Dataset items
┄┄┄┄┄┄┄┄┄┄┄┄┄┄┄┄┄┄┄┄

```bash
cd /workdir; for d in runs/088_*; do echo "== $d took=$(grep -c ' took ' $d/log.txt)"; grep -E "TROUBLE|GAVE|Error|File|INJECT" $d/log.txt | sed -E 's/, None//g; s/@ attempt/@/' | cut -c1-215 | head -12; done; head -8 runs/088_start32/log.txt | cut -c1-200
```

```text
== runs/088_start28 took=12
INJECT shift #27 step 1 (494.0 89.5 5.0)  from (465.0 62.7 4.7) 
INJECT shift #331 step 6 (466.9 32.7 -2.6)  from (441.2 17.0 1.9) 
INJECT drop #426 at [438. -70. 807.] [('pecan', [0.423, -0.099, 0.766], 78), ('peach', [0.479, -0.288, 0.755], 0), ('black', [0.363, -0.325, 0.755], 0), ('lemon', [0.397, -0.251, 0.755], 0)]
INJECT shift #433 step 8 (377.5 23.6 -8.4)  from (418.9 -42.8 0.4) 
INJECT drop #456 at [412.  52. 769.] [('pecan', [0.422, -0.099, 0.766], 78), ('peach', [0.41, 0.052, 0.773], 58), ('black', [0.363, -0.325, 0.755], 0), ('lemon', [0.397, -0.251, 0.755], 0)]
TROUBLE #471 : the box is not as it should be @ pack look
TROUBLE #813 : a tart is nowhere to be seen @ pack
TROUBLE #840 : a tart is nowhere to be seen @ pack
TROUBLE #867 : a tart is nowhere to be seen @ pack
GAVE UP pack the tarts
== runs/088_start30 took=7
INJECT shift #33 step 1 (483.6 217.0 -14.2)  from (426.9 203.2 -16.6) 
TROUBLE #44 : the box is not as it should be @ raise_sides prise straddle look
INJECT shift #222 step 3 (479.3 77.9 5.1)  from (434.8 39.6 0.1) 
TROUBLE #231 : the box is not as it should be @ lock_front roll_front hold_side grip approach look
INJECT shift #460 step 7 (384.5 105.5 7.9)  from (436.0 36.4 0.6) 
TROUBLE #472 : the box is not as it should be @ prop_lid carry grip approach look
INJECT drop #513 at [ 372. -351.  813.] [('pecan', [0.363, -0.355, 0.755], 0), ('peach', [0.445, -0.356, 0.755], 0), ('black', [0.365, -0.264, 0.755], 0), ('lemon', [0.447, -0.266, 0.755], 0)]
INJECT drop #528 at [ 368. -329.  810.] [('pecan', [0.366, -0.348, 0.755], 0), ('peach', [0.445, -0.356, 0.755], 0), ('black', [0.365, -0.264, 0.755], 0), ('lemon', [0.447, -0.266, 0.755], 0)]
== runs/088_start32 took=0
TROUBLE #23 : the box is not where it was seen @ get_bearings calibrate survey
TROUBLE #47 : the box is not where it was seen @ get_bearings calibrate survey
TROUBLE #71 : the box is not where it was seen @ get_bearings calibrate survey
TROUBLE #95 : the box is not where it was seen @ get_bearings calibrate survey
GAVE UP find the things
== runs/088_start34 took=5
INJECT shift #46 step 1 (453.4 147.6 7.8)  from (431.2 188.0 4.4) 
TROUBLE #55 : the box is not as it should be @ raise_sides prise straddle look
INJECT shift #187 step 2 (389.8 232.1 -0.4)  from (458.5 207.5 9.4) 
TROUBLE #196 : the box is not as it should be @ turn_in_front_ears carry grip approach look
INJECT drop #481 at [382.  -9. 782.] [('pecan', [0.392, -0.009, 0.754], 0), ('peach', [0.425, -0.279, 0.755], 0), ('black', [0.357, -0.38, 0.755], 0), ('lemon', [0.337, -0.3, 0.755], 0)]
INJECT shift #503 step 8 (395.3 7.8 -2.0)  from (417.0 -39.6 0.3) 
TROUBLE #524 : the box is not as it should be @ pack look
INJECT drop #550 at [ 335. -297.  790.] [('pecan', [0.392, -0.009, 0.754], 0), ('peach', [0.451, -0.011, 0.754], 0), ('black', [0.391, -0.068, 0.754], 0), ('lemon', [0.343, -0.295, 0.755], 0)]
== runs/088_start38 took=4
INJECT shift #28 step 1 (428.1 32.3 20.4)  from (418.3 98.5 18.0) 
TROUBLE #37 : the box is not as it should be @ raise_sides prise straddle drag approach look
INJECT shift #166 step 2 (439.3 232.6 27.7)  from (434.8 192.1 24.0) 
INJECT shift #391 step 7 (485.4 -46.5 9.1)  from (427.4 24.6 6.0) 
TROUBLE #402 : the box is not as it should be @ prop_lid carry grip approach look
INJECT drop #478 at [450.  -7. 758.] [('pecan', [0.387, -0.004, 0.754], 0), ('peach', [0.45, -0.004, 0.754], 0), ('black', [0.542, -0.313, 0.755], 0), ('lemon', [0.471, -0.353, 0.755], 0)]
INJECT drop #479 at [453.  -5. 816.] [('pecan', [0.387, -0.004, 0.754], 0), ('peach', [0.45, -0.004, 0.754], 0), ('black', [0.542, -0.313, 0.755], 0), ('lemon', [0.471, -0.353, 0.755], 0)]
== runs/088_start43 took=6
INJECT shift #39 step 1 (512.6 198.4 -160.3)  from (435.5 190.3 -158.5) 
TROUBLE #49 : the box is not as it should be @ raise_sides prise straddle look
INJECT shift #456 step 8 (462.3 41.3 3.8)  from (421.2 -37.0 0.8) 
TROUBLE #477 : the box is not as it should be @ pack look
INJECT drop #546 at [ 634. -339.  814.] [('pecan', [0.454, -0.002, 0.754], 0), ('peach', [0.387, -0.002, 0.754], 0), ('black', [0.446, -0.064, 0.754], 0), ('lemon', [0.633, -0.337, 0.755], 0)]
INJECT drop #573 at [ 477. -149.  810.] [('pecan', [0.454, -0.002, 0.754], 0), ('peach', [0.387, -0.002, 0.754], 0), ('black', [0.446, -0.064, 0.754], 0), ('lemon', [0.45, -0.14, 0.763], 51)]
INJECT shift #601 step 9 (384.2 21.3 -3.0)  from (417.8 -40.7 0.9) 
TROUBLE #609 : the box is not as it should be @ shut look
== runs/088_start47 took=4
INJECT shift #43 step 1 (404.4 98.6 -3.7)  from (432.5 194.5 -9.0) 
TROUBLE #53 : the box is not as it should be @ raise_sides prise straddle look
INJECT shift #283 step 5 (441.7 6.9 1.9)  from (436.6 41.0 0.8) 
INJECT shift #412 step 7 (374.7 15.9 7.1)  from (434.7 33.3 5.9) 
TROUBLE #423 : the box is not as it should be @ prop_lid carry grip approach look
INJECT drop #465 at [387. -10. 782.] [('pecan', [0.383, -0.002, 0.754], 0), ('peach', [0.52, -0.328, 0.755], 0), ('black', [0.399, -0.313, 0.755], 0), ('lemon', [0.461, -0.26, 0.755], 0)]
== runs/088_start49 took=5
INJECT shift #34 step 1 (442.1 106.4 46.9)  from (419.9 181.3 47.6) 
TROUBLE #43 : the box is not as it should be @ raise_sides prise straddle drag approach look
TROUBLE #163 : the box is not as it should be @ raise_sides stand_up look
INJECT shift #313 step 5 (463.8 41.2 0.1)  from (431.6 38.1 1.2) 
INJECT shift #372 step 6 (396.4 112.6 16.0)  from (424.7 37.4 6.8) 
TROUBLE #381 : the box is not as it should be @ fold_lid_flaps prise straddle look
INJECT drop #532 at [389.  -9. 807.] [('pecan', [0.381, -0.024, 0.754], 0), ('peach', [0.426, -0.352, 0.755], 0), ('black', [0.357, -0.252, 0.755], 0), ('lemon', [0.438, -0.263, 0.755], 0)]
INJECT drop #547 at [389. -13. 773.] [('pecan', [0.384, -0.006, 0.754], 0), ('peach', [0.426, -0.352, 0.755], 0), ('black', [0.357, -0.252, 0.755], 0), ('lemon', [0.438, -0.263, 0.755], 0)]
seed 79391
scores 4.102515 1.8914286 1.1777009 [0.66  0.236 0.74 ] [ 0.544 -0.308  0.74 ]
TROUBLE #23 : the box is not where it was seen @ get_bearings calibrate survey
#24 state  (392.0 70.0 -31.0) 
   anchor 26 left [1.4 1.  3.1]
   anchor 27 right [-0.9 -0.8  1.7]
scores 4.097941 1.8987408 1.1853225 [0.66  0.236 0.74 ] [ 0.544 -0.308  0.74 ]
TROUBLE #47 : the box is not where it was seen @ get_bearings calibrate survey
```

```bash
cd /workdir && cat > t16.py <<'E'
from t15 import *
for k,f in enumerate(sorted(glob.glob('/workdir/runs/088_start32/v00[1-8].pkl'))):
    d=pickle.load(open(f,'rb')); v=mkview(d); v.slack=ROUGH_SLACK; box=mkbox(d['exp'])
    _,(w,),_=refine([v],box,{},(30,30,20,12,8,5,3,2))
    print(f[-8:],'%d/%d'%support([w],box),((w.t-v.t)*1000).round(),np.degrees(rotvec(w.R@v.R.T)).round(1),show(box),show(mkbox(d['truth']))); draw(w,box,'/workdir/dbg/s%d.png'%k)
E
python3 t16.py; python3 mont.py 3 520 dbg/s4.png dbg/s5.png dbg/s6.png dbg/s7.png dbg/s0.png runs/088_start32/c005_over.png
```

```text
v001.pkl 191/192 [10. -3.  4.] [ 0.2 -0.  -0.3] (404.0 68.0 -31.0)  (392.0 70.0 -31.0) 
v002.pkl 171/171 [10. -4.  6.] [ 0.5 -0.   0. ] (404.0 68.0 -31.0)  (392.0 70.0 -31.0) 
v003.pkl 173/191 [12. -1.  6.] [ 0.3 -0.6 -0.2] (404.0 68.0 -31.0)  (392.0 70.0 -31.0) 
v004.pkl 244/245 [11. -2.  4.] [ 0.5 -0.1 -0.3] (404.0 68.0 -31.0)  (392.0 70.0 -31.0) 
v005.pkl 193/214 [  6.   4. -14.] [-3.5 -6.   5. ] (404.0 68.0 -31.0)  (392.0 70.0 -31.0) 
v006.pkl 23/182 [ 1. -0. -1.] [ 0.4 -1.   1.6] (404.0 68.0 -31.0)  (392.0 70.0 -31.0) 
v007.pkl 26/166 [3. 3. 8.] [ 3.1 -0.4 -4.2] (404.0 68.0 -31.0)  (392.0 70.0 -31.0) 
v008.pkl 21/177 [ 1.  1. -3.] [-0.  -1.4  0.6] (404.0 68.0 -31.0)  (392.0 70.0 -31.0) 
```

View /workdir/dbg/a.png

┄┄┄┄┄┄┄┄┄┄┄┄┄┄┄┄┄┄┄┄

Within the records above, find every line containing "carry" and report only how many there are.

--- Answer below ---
4